‘I don’t know if we’ll come together again’: B.C. chief says pipeline created scar that will take years to heal

 

pipeline
Members of the media wait at an RCMP roadblock for news of the raid many kilometres up the road.

The economic boom promised by a natural gas pipeline is coming at a steep human price for a northern B.C. First Nation.

“I’ve had looks that would kill,” said Chief Victor Jim.

“I should be dead many times over.”

Jim, elected to Witset band council a year ago, said the battle over the Coastal GasLink (CGL) project has left a deep scar on his Wet’suwet’en community of 2,000.

That battle led to the RCMP moving in Monday to arrest band members from the Gidimt’en and Unist’ot’en clans who oppose the development, backed by five hereditary chiefs.

Jim said it was painful to learn of arrests.

“That never should have happened,” he said of the RCMP operation that continued Tuesday south of Houston, B.C.

“This has divided the community.”

RCMP took 14 people into custody at a homemade checkpoint on the Morice River Forest Road leading to the Unist’ot’en camp on the other side of the Morice River bridge.

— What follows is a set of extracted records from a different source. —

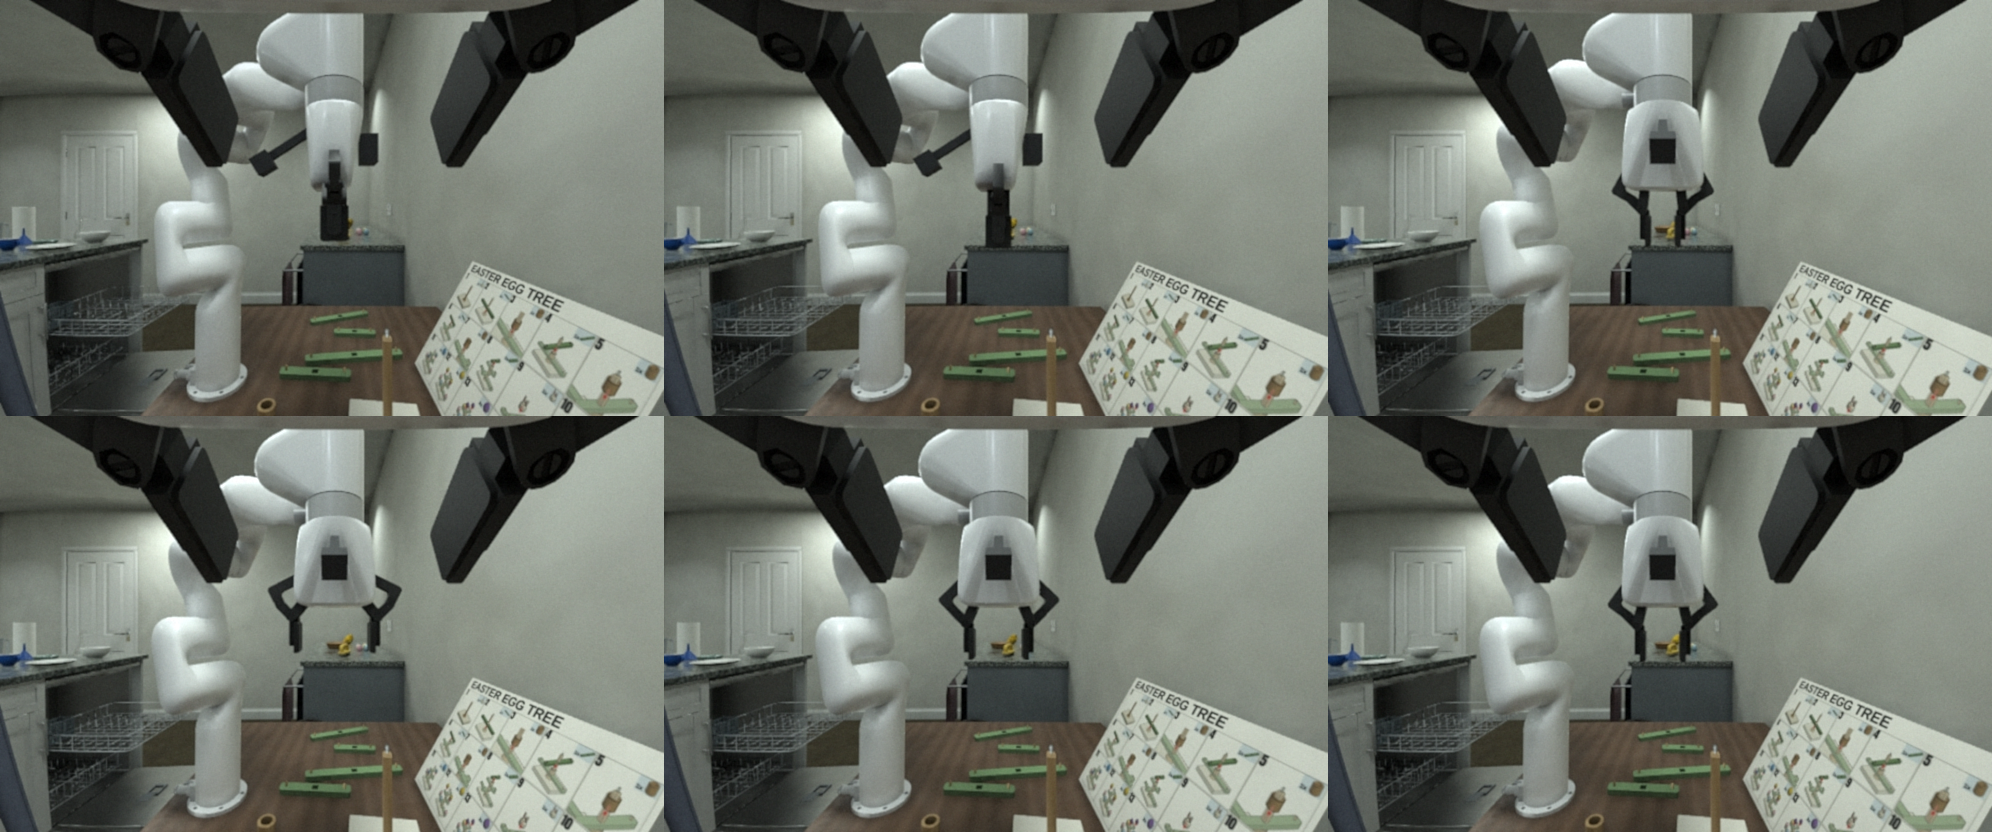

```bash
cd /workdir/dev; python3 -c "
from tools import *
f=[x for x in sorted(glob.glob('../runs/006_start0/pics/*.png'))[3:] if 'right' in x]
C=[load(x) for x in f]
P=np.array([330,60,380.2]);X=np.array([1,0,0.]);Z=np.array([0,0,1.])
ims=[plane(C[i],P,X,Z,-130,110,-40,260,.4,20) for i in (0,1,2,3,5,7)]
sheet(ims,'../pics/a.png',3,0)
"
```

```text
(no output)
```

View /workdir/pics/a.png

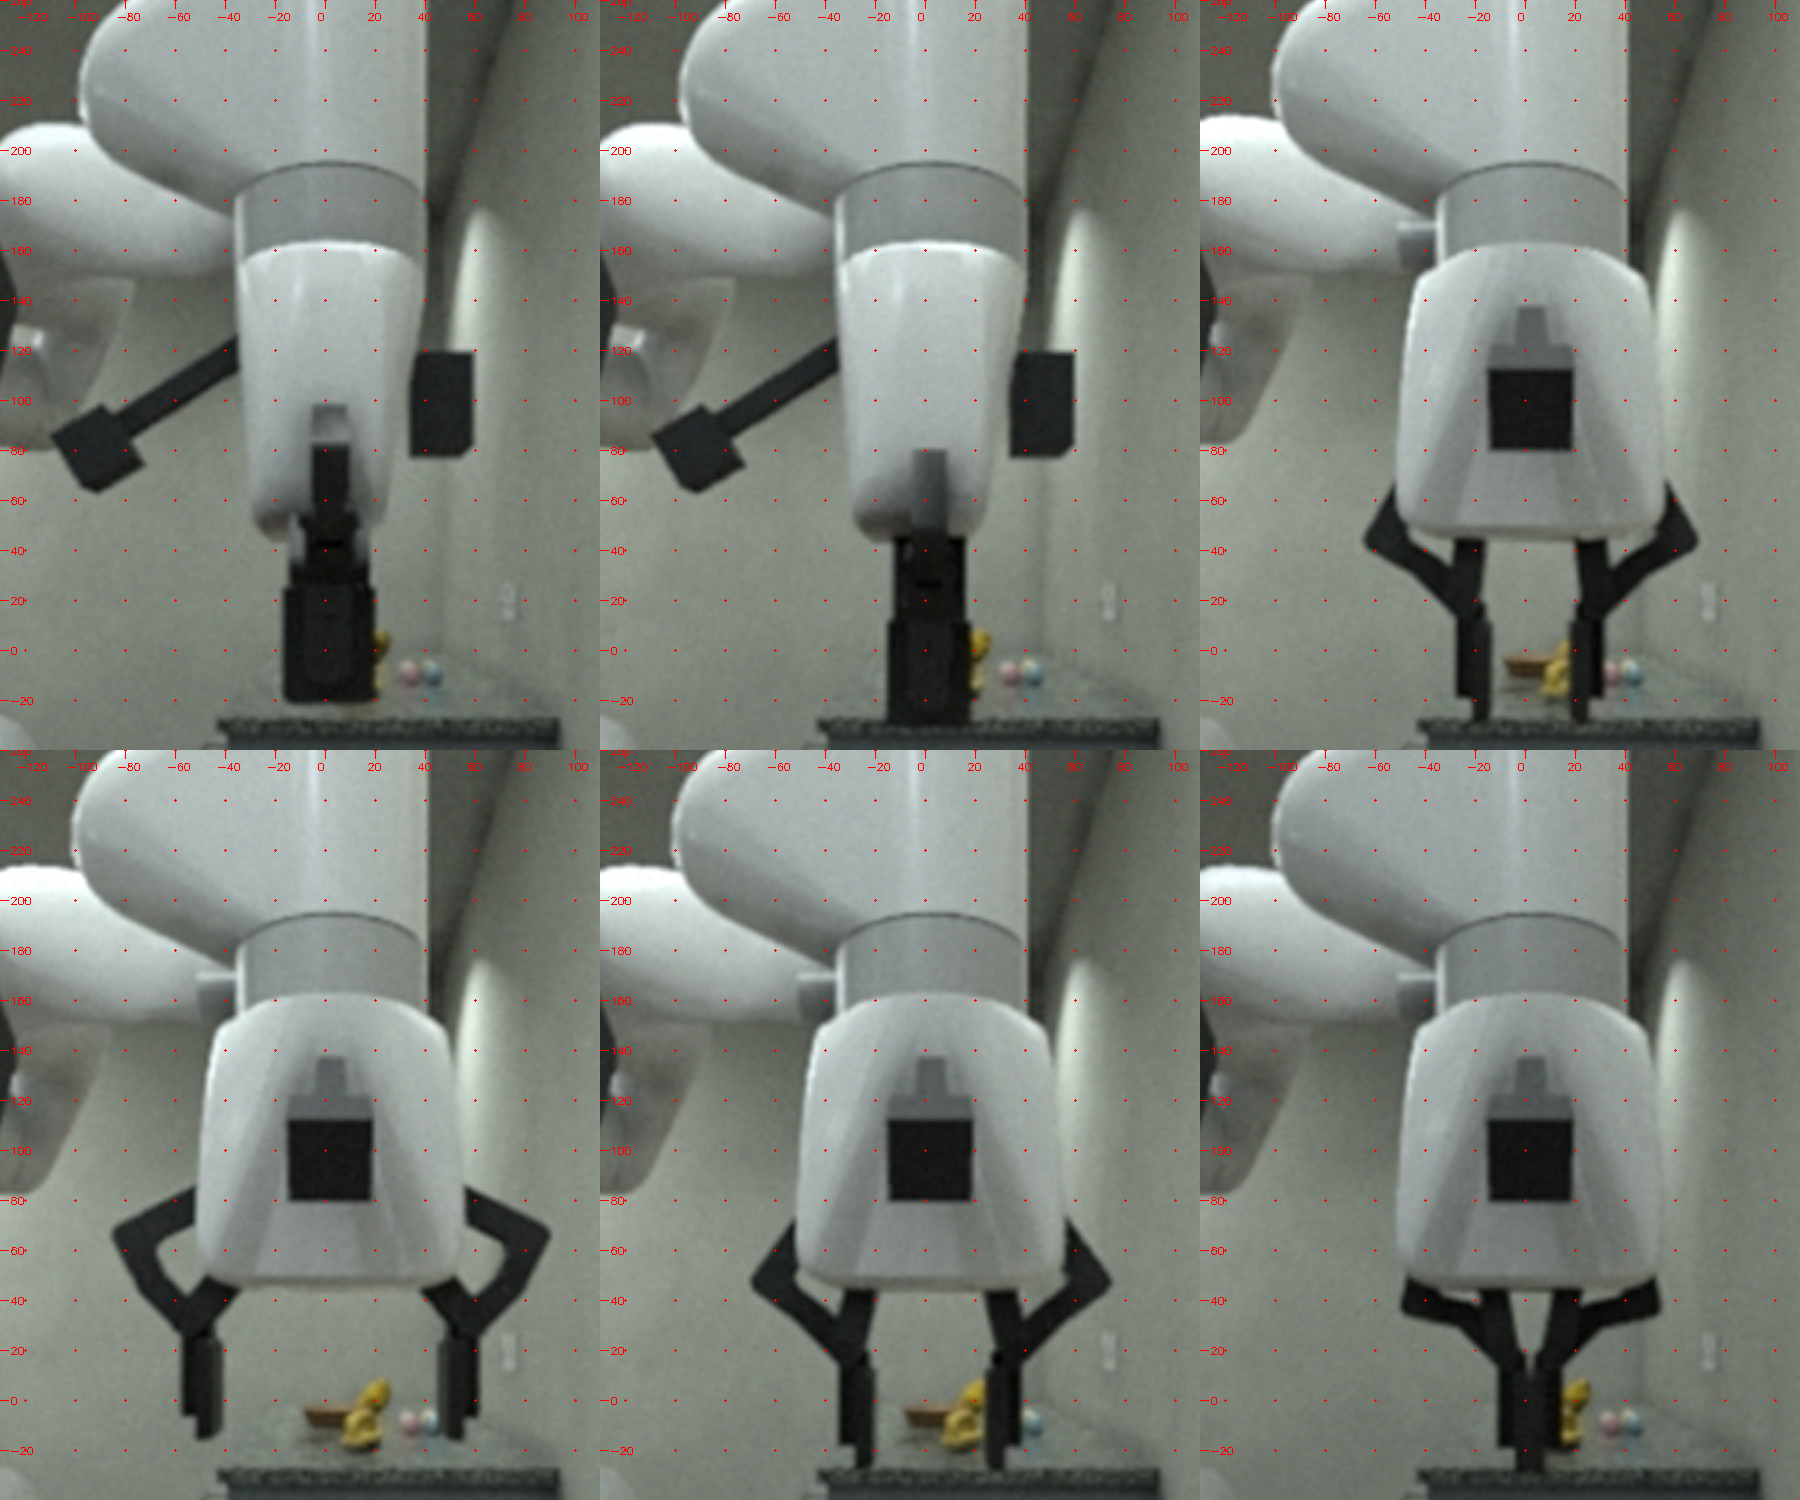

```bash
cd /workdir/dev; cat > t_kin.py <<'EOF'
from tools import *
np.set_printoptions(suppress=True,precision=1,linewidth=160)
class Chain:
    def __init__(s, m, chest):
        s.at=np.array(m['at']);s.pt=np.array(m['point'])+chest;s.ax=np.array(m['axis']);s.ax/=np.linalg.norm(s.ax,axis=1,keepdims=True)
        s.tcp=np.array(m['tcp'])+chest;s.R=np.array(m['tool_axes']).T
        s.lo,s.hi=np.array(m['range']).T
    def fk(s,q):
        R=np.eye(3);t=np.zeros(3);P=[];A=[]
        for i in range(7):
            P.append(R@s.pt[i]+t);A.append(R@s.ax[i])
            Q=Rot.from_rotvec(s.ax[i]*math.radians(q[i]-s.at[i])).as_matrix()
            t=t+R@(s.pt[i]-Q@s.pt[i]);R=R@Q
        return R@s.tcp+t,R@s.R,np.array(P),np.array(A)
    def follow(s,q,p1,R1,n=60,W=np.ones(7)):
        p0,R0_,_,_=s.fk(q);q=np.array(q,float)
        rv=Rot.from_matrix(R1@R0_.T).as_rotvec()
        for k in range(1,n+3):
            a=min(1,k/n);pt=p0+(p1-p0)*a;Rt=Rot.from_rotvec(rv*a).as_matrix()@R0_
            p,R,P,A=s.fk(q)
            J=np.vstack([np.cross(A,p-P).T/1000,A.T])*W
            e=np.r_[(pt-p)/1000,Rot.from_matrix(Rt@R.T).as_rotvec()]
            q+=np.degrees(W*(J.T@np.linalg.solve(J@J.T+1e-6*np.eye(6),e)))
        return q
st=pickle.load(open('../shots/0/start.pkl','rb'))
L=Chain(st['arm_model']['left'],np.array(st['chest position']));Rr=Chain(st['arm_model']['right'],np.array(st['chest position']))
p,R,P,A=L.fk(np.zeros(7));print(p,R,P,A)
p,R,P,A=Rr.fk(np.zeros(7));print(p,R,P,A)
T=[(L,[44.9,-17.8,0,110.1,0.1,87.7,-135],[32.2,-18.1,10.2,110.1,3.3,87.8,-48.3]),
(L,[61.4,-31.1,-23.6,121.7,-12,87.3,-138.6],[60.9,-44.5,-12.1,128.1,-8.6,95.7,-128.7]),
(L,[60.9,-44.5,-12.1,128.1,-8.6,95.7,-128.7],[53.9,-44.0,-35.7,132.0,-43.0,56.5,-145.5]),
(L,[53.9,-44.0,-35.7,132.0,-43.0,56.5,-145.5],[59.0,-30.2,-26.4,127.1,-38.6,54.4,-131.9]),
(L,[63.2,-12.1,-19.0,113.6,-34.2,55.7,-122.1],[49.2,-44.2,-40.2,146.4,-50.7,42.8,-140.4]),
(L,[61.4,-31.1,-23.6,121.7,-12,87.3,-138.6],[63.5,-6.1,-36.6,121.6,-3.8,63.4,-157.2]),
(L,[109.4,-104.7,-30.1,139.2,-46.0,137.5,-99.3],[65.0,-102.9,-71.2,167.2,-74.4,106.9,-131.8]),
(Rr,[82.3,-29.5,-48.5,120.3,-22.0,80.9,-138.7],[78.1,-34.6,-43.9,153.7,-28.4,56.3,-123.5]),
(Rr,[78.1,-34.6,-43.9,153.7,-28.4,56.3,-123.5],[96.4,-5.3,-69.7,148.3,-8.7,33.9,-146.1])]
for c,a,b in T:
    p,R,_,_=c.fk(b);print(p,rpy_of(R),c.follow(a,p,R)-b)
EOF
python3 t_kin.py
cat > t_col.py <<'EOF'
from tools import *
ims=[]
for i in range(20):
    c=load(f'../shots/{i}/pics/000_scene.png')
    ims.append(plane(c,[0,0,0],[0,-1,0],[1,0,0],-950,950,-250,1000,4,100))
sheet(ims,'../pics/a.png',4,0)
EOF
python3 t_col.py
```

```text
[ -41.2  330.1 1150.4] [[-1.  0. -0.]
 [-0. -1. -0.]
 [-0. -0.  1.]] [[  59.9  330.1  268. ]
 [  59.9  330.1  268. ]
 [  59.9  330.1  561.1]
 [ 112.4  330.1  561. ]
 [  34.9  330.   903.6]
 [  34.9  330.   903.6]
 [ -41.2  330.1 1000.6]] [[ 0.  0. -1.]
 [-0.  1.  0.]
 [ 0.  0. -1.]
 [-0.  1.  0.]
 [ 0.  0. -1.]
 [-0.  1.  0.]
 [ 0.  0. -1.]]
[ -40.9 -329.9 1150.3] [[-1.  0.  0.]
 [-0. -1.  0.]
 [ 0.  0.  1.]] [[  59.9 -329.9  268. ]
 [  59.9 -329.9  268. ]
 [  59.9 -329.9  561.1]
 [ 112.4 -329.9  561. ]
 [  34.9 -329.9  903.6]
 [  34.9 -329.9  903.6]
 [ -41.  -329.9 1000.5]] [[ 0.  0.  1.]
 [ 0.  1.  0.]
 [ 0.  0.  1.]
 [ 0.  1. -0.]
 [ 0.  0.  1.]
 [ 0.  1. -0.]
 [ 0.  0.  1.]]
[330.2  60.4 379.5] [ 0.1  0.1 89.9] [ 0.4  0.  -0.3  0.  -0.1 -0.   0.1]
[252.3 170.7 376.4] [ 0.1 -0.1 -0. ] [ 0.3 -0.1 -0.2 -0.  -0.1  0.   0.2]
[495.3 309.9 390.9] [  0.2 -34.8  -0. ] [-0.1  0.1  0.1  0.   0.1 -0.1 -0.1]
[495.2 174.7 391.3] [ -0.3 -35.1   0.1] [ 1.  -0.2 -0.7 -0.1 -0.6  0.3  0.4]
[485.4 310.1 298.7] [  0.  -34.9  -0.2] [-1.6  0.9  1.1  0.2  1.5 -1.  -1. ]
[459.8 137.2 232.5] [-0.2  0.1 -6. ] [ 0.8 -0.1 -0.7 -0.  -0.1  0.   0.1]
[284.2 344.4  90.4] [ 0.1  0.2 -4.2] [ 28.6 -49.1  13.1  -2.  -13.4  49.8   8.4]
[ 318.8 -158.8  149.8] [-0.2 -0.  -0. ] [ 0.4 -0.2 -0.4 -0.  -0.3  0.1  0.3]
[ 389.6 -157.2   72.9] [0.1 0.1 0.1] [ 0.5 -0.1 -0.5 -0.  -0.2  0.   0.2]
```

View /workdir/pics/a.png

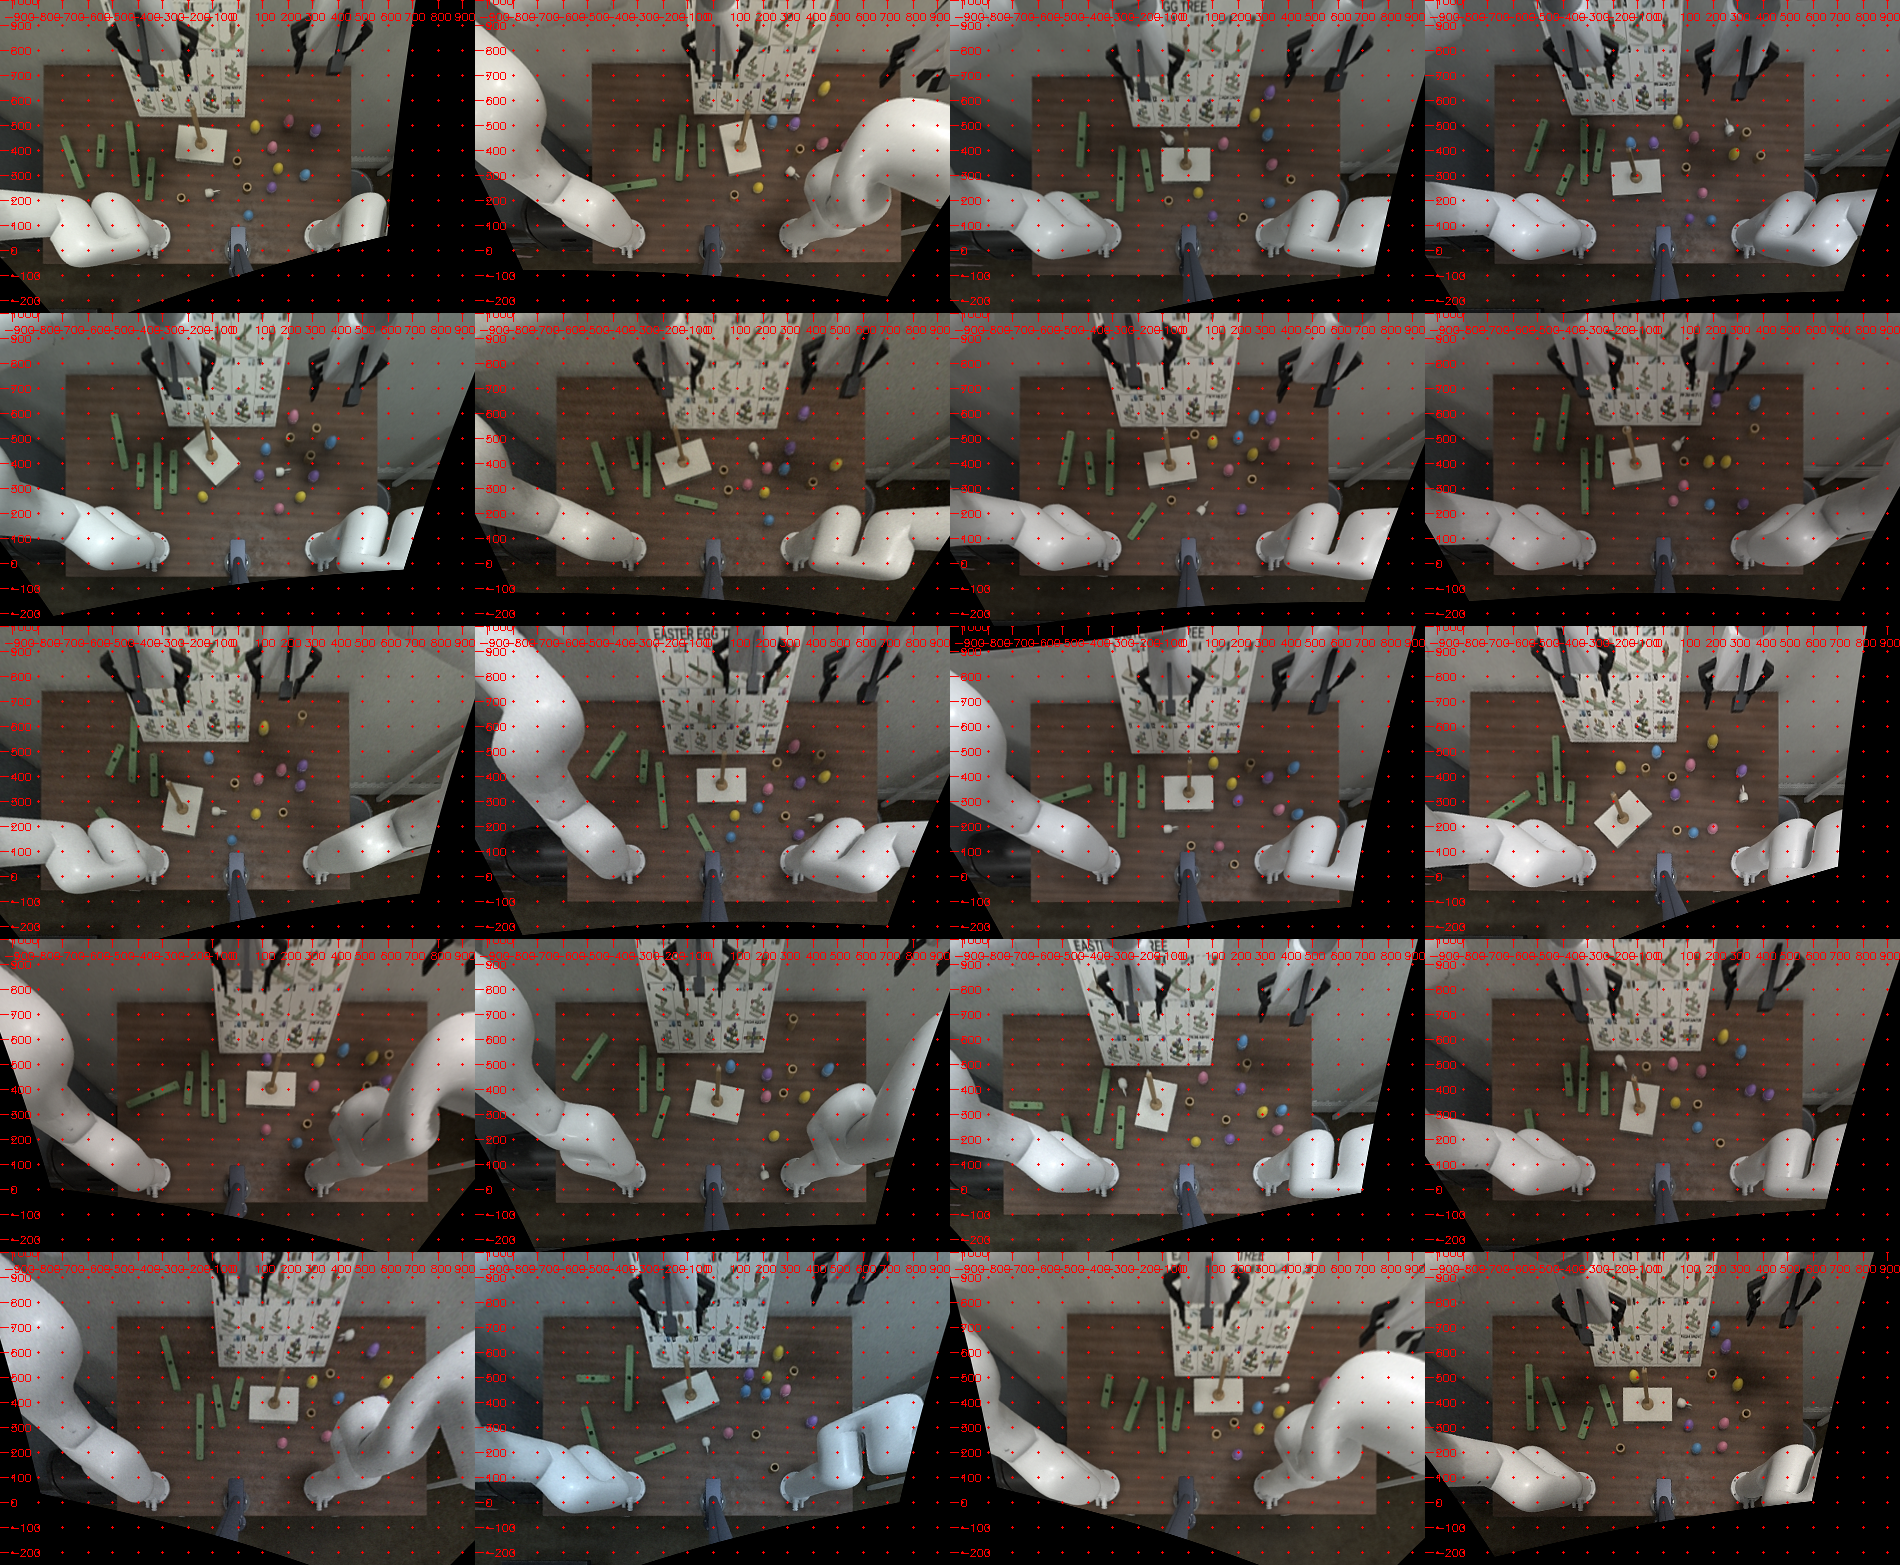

Police were enforcing a court injunction approved Dec. 14, 2018 – something the company said Tuesday it wanted to avoid.

“It has been a long, and sometimes difficult, journey but we are proud of the relationships we’ve built, and the support of the communities and all 20 elected Indigenous bands along the route as well as the many hereditary chiefs who also support the project,” CGL president Rick Gateman said in an open letter released Tuesday.

The national chief of the Assembly of First Nations said using force against peaceful protesters was “a violation of their human and Aboriginal rights.

“Building consensus under duress will make the resolution of the situation in northern British Columbia very difficult,” Perry Bellegarde said in a statement Tuesday.

“Real consensus will be built when the parties, with very different views, come together in meaningful and productive dialogue.”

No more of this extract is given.